Non-Human Identities Explained_ APIs, Bots, and Service Accounts

Modern enterprise environments are no longer driven solely by human users logging into systems. Today, applications, APIs, cloud workloads, automation tools, bots, and AI-driven systems continuously authenticate and interact with infrastructure behind the scenes. 

These machine-driven identities power nearly every aspect of modern business operations, from cloud deployments and software integrations to financial workflows and customer support automation.

Non-human identities are digital identities used by applications, APIs, bots, and service accounts to authenticate and access systems automatically. They often outnumber human users and require governance to prevent excessive permissions, credential exposure, and compliance risk.

As cloud adoption and enterprise automation continue to expand, organizations are realizing that securing human users alone is no longer enough.

Understanding non human identities explained is now essential for IAM teams, cloud architects, compliance leaders, and security professionals attempting to manage modern access risk.

What Are Non-Human Identities?

What are non-human identities? Non-human identities are digital identities assigned to applications, workloads, services, automation platforms, APIs, and machine-driven processes that require authenticated access to systems or data.

Unlike human identities tied to employees or contractors, machine identities operate programmatically. They authenticate systems, exchange data, invoke APIs, deploy infrastructure, run automation tasks, and interact with enterprise applications without direct human involvement.

These identities typically rely on credentials such as API keys, certificates, OAuth tokens, secrets, or workload authentication mechanisms to prove identity and gain authorized access.

The scale of these identities has grown dramatically in recent years. Cloud-native architectures, Kubernetes environments, DevOps pipelines, SaaS integrations, robotic process automation, and AI systems all depend heavily on workload identities operating continuously across distributed infrastructure.

In many organizations, non-human identities now outnumber human users several times over. Yet despite their growth, governance maturity around these identities often remains limited.

A mature identity governance and administration program helps organizations bring non-human identities under the same governance discipline as human users by centralizing ownership, entitlement visibility, access reviews, policy enforcement, and audit evidence.

Why Non-Human Identities Matter

Non-human identities have become foundational to how modern enterprises operate. Without them, organizations would struggle to support automation, cloud scalability, application integrations, and continuous delivery environments.

These identities enable systems to communicate securely and perform operational tasks automatically.
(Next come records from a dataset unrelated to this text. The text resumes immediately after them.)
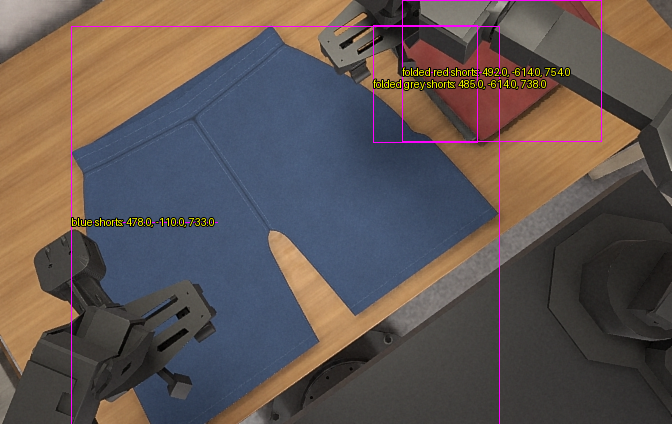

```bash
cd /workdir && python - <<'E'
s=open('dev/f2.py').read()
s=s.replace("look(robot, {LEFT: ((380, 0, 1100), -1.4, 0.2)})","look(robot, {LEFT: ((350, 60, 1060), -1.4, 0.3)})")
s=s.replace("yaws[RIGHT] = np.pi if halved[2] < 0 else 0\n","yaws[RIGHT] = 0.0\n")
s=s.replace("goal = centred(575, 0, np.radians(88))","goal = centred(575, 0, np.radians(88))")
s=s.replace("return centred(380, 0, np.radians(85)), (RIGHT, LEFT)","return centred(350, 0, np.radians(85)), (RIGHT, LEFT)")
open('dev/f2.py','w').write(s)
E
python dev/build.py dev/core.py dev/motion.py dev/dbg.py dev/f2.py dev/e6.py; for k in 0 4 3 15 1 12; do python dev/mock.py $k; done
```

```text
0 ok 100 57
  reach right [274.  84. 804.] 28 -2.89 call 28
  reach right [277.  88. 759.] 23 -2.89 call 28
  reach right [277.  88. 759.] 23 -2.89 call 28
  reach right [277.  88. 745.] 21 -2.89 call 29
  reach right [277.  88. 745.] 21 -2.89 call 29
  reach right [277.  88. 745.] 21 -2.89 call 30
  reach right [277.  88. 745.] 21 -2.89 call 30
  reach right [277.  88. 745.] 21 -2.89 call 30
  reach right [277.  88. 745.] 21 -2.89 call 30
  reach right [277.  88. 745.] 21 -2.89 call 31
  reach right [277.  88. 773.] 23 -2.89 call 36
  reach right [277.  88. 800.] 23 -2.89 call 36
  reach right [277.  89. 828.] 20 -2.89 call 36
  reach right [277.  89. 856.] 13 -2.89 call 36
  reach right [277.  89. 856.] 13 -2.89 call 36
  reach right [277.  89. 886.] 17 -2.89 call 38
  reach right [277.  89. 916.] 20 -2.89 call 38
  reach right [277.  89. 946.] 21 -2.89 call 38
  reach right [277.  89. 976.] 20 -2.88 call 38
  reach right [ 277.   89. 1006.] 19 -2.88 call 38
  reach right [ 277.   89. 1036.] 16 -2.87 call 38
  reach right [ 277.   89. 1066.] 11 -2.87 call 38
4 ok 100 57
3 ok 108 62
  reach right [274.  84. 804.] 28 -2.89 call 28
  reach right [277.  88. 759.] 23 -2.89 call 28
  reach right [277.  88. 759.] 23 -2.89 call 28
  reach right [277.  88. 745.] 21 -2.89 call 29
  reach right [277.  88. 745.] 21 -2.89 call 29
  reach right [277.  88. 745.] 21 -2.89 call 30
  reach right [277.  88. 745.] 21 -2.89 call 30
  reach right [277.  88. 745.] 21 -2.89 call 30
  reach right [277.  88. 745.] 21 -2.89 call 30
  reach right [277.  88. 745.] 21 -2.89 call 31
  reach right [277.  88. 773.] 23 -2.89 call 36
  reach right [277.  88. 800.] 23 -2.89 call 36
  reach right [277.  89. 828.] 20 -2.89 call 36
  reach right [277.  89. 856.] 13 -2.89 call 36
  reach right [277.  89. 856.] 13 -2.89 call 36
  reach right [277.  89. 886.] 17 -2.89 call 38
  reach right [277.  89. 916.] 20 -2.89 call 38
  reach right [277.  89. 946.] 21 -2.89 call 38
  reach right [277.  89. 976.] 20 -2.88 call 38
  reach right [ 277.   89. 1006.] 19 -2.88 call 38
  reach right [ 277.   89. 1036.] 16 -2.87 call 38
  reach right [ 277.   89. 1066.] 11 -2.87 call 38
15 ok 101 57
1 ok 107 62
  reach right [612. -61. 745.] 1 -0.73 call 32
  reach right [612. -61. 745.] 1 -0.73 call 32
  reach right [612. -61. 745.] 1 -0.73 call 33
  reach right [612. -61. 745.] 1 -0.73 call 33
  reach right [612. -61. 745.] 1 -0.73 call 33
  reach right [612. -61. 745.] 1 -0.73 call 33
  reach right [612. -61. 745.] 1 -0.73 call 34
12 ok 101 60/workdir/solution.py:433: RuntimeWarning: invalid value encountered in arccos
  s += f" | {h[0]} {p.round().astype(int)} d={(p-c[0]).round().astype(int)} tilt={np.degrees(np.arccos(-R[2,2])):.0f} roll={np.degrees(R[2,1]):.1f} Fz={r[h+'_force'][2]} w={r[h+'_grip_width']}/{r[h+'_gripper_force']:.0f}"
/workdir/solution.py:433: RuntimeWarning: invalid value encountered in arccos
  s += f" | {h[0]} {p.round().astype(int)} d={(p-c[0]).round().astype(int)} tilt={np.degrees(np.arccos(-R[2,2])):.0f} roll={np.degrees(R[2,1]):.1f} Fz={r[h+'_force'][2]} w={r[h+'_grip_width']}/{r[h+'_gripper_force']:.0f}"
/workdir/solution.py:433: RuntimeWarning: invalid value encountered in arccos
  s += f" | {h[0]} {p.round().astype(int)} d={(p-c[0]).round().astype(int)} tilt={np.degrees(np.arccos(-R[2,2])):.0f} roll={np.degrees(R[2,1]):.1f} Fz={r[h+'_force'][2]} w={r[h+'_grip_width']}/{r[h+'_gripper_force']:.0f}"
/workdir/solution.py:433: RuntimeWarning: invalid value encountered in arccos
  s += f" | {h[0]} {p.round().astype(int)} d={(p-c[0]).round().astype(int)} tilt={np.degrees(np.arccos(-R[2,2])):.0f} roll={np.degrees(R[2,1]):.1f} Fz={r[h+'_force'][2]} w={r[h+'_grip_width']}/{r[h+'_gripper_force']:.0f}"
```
APIs exchange information between applications, service accounts manage background services, automation bots handle repetitive business workflows, and cloud workloads dynamically provision resources across environments.

The challenge is that these identities often operate continuously with elevated permissions. Unlike human users who authenticate intermittently, non-human identities may remain active 24 hours a day across production systems, databases, cloud environments, and sensitive enterprise applications.

This creates significant governance challenges. Many organizations lack centralized visibility into how many machine identities exist, who owns them, what permissions they possess, or whether those permissions are still necessary.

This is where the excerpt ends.